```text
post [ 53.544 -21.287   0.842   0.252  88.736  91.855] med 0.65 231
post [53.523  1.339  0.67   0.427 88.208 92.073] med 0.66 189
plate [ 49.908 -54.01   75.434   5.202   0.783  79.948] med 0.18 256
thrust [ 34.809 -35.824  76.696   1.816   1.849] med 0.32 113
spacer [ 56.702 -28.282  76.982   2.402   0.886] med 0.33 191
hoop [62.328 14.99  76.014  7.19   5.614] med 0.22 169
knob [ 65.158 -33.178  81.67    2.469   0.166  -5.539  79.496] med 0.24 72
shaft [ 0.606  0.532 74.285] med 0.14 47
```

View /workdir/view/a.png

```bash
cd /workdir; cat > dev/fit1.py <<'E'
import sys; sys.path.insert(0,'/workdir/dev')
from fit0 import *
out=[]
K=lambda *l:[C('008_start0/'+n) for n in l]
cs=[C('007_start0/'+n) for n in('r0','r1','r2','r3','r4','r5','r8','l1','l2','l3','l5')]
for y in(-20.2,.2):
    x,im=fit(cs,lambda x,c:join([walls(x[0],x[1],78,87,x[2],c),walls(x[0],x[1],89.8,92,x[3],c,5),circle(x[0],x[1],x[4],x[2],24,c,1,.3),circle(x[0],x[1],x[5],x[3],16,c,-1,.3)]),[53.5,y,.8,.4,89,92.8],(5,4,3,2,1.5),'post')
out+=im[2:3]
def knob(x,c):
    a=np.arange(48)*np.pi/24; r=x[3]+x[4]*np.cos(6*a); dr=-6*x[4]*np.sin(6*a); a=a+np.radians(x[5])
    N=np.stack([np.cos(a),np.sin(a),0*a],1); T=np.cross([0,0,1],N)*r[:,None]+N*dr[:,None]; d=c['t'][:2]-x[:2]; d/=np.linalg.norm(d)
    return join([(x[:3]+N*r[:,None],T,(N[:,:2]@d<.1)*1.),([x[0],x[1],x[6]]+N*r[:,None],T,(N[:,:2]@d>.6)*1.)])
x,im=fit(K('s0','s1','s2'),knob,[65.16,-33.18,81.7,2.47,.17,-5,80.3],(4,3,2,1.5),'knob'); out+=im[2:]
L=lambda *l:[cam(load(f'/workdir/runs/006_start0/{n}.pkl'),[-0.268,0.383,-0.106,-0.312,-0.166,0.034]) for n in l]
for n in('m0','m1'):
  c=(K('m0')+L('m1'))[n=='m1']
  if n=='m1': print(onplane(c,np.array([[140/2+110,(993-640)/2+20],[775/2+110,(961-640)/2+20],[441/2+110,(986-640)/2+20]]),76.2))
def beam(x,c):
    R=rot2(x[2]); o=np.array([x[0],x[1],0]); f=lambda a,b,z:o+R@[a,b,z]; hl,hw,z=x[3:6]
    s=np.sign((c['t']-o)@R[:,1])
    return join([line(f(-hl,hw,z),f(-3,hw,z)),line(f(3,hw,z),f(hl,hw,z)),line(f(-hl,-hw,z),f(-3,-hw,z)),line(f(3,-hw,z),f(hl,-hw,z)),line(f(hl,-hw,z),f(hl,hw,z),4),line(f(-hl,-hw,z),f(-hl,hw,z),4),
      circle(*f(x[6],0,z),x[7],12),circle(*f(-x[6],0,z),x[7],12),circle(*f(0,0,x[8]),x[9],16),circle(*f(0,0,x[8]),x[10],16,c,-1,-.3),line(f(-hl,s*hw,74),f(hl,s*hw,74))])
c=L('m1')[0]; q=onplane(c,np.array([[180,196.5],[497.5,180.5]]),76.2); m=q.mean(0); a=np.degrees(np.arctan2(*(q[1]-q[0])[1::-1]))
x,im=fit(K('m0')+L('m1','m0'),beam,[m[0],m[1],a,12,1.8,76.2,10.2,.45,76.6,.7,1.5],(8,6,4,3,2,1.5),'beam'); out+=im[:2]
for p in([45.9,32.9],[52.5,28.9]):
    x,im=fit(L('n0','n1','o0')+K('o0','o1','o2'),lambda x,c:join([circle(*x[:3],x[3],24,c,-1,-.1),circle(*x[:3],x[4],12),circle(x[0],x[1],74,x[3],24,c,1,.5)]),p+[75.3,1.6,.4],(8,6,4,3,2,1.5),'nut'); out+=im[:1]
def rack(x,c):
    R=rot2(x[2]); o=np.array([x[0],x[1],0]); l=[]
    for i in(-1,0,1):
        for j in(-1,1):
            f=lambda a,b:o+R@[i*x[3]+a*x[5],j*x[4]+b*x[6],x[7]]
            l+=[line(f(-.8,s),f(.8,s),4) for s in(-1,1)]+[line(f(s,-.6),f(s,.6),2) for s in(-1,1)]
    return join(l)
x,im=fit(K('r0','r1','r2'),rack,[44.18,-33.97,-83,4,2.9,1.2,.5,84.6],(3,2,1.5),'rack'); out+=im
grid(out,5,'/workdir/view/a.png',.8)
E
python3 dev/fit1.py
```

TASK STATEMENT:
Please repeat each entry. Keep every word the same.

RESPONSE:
```text
post [ 53.544 -21.287   0.842   0.252  88.736  91.855] med 0.65 231
post [53.523  1.339  0.67   0.427 88.208 92.073] med 0.66 189
plate [ 49.908 -54.01   75.434   5.202   0.783  79.948] med 0.18 256
thrust [ 34.809 -35.824  76.696   1.816   1.849] med 0.32 113
spacer [ 56.702 -28.282  76.982   2.402   0.886] med 0.33 191
hoop [62.328 14.99  76.014  7.19   5.614] med 0.22 169
knob [ 65.158 -33.178  81.67    2.469   0.166  -5.539  79.496] med 0.24 72
shaft [ 0.606  0.532 74.285] med 0.14 47
```

View /workdir/view/a.png

```bash
cd /workdir; cat > dev/fit1.py <<'E'
import sys; sys.path.insert(0,'/workdir/dev')
from fit0 import *
out=[]
K=lambda *l:[C('008_start0/'+n) for n in l]
cs=[C('007_start0/'+n) for n in('r0','r1','r2','r3','r4','r5','r8','l1','l2','l3','l5')]
for y in(-20.2,.2):
    x,im=fit(cs,lambda x,c:join([walls(x[0],x[1],78,87,x[2],c),walls(x[0],x[1],89.8,92,x[3],c,5),circle(x[0],x[1],x[4],x[2],24,c,1,.3),circle(x[0],x[1],x[5],x[3],16,c,-1,.3)]),[53.5,y,.8,.4,89,92.8],(5,4,3,2,1.5),'post')
out+=im[2:3]
def knob(x,c):
    a=np.arange(48)*np.pi/24; r=x[3]+x[4]*np.cos(6*a); dr=-6*x[4]*np.sin(6*a); a=a+np.radians(x[5])
    N=np.stack([np.cos(a),np.sin(a),0*a],1); T=np.cross([0,0,1],N)*r[:,None]+N*dr[:,None]; d=c['t'][:2]-x[:2]; d/=np.linalg.norm(d)
    return join([(x[:3]+N*r[:,None],T,(N[:,:2]@d<.1)*1.),([x[0],x[1],x[6]]+N*r[:,None],T,(N[:,:2]@d>.6)*1.)])
x,im=fit(K('s0','s1','s2'),knob,[65.16,-33.18,81.7,2.47,.17,-5,80.3],(4,3,2,1.5),'knob'); out+=im[2:]
L=lambda *l:[cam(load(f'/workdir/runs/006_start0/{n}.pkl'),[-0.268,0.383,-0.106,-0.312,-0.166,0.034]) for n in l]
for n in('m0','m1'):
  c=(K('m0')+L('m1'))[n=='m1']
  if n=='m1': print(onplane(c,np.array([[140/2+110,(993-640)/2+20],[775/2+110,(961-640)/2+20],[441/2+110,(986-640)/2+20]]),76.2))
def beam(x,c):
    R=rot2(x[2]); o=np.array([x[0],x[1],0]); f=lambda a,b,z:o+R@[a,b,z]; hl,hw,z=x[3:6]
    s=np.sign((c['t']-o)@R[:,1])
    return join([line(f(-hl,hw,z),f(-3,hw,z)),line(f(3,hw,z),f(hl,hw,z)),line(f(-hl,-hw,z),f(-3,-hw,z)),line(f(3,-hw,z),f(hl,-hw,z)),line(f(hl,-hw,z),f(hl,hw,z),4),line(f(-hl,-hw,z),f(-hl,hw,z),4),
      circle(*f(x[6],0,z),x[7],12),circle(*f(-x[6],0,z),x[7],12),circle(*f(0,0,x[8]),x[9],16),circle(*f(0,0,x[8]),x[10],16,c,-1,-.3),line(f(-hl,s*hw,74),f(hl,s*hw,74))])
c=L('m1')[0]; q=onplane(c,np.array([[180,196.5],[497.5,180.5]]),76.2); m=q.mean(0); a=np.degrees(np.arctan2(*(q[1]-q[0])[1::-1]))
x,im=fit(K('m0')+L('m1','m0'),beam,[m[0],m[1],a,12,1.8,76.2,10.2,.45,76.6,.7,1.5],(8,6,4,3,2,1.5),'beam'); out+=im[:2]
for p in([45.9,32.9],[52.5,28.9]):
    x,im=fit(L('n0','n1','o0')+K('o0','o1','o2'),lambda x,c:join([circle(*x[:3],x[3],24,c,-1,-.1),circle(*x[:3],x[4],12),circle(x[0],x[1],74,x[3],24,c,1,.5)]),p+[75.3,1.6,.4],(8,6,4,3,2,1.5),'nut'); out+=im[:1]
def rack(x,c):
    R=rot2(x[2]); o=np.array([x[0],x[1],0]); l=[]
    for i in(-1,0,1):
        for j in(-1,1):
            f=lambda a,b:o+R@[i*x[3]+a*x[5],j*x[4]+b*x[6],x[7]]
            l+=[line(f(-.8,s),f(.8,s),4) for s in(-1,1)]+[line(f(s,-.6),f(s,.6),2) for s in(-1,1)]
    return join(l)
x,im=fit(K('r0','r1','r2'),rack,[44.18,-33.97,-83,4,2.9,1.2,.5,84.6],(3,2,1.5),'rack'); out+=im
grid(out,5,'/workdir/view/a.png',.8)
E
python3 dev/fit1.py
```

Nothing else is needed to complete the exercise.